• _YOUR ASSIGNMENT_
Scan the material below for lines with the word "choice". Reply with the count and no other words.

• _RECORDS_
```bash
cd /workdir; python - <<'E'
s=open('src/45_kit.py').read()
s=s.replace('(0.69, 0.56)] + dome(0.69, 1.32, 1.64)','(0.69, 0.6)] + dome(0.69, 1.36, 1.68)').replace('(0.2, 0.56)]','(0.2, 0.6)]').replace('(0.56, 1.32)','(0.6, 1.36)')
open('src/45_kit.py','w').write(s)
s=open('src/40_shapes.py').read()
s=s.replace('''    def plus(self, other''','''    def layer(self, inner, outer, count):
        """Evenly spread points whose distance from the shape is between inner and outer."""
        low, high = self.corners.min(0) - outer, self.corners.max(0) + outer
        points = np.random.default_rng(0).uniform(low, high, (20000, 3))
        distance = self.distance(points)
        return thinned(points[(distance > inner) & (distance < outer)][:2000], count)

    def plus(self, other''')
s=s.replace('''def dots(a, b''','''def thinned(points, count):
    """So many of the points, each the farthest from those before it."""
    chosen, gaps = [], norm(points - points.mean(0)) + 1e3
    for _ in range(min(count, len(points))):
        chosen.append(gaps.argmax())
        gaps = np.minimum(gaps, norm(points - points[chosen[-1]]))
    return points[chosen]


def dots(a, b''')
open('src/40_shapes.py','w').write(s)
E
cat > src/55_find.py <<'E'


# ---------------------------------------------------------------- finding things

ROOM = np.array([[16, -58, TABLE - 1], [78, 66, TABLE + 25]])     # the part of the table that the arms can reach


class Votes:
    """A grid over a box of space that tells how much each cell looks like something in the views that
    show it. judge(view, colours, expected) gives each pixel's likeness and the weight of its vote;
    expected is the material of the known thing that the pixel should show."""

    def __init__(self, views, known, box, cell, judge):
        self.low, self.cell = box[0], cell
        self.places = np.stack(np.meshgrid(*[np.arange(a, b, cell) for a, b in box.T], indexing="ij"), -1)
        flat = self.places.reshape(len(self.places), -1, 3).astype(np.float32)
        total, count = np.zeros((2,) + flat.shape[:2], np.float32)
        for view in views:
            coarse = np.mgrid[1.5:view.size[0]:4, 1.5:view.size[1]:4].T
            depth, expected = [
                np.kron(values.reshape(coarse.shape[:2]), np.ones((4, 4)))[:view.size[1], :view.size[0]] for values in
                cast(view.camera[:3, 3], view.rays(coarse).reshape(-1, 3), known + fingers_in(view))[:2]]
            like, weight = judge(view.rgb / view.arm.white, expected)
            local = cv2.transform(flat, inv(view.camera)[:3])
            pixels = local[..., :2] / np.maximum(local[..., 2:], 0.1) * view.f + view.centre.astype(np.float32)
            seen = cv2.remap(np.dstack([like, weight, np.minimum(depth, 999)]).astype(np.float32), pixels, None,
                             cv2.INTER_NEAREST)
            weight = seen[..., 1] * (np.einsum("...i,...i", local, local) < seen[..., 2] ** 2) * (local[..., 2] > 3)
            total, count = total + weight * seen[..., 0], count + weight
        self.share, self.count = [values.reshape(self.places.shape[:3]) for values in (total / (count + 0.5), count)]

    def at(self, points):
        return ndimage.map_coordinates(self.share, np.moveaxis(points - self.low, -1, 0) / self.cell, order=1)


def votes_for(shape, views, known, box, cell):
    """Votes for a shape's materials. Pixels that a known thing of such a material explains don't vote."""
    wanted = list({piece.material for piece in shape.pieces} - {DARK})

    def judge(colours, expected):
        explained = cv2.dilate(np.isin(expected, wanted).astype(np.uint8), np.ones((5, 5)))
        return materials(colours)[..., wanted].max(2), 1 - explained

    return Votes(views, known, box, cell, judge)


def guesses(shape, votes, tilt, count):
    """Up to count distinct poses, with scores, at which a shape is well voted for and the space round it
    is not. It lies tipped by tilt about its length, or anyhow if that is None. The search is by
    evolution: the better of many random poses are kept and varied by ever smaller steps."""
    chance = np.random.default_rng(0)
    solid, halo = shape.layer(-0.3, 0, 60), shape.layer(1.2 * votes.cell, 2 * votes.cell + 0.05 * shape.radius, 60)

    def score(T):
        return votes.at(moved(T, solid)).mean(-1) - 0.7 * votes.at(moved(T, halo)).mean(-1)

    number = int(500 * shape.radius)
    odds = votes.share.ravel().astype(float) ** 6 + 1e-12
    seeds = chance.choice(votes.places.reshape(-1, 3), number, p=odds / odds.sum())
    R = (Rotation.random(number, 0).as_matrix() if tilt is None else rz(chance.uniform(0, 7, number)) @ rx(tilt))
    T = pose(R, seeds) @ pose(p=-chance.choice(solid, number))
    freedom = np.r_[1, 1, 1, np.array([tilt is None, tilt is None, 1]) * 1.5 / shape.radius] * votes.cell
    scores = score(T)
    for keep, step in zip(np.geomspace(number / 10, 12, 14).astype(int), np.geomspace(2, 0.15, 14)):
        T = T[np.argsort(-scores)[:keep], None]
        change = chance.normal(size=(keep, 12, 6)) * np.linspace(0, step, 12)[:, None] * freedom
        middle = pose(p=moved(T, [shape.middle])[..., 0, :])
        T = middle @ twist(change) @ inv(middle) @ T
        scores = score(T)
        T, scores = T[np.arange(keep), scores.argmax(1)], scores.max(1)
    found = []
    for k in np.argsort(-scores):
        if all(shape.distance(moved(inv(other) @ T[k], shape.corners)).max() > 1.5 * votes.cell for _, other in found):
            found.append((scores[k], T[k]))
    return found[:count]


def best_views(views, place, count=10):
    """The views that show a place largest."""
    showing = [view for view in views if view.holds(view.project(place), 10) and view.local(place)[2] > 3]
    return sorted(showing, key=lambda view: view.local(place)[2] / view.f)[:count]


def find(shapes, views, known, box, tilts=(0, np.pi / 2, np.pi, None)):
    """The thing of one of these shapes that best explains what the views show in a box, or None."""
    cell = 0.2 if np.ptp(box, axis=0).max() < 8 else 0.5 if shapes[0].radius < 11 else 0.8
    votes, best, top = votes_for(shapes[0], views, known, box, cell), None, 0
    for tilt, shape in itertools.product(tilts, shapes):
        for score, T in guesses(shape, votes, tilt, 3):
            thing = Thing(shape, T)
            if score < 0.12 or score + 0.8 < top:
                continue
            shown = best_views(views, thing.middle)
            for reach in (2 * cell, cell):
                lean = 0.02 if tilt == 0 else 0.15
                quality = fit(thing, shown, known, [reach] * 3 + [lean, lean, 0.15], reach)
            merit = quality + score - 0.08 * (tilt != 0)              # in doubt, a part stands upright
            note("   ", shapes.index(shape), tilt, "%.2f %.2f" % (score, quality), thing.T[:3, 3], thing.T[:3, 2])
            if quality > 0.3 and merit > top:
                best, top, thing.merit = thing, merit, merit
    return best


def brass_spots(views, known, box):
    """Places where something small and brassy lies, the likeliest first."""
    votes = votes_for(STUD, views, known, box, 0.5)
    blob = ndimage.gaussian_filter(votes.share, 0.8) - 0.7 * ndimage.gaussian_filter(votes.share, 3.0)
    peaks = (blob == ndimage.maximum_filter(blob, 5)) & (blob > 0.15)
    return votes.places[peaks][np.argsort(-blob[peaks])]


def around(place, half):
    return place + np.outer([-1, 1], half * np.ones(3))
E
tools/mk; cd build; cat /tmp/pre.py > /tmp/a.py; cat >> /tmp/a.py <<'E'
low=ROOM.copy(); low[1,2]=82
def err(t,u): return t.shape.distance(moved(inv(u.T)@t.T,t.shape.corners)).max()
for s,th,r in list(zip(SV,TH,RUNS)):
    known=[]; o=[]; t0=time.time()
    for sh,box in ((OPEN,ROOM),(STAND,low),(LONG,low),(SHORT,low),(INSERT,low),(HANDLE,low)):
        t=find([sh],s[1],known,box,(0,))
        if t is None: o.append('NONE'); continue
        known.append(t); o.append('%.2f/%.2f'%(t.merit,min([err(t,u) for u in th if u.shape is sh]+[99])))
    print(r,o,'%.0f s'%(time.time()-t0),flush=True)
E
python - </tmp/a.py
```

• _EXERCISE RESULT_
2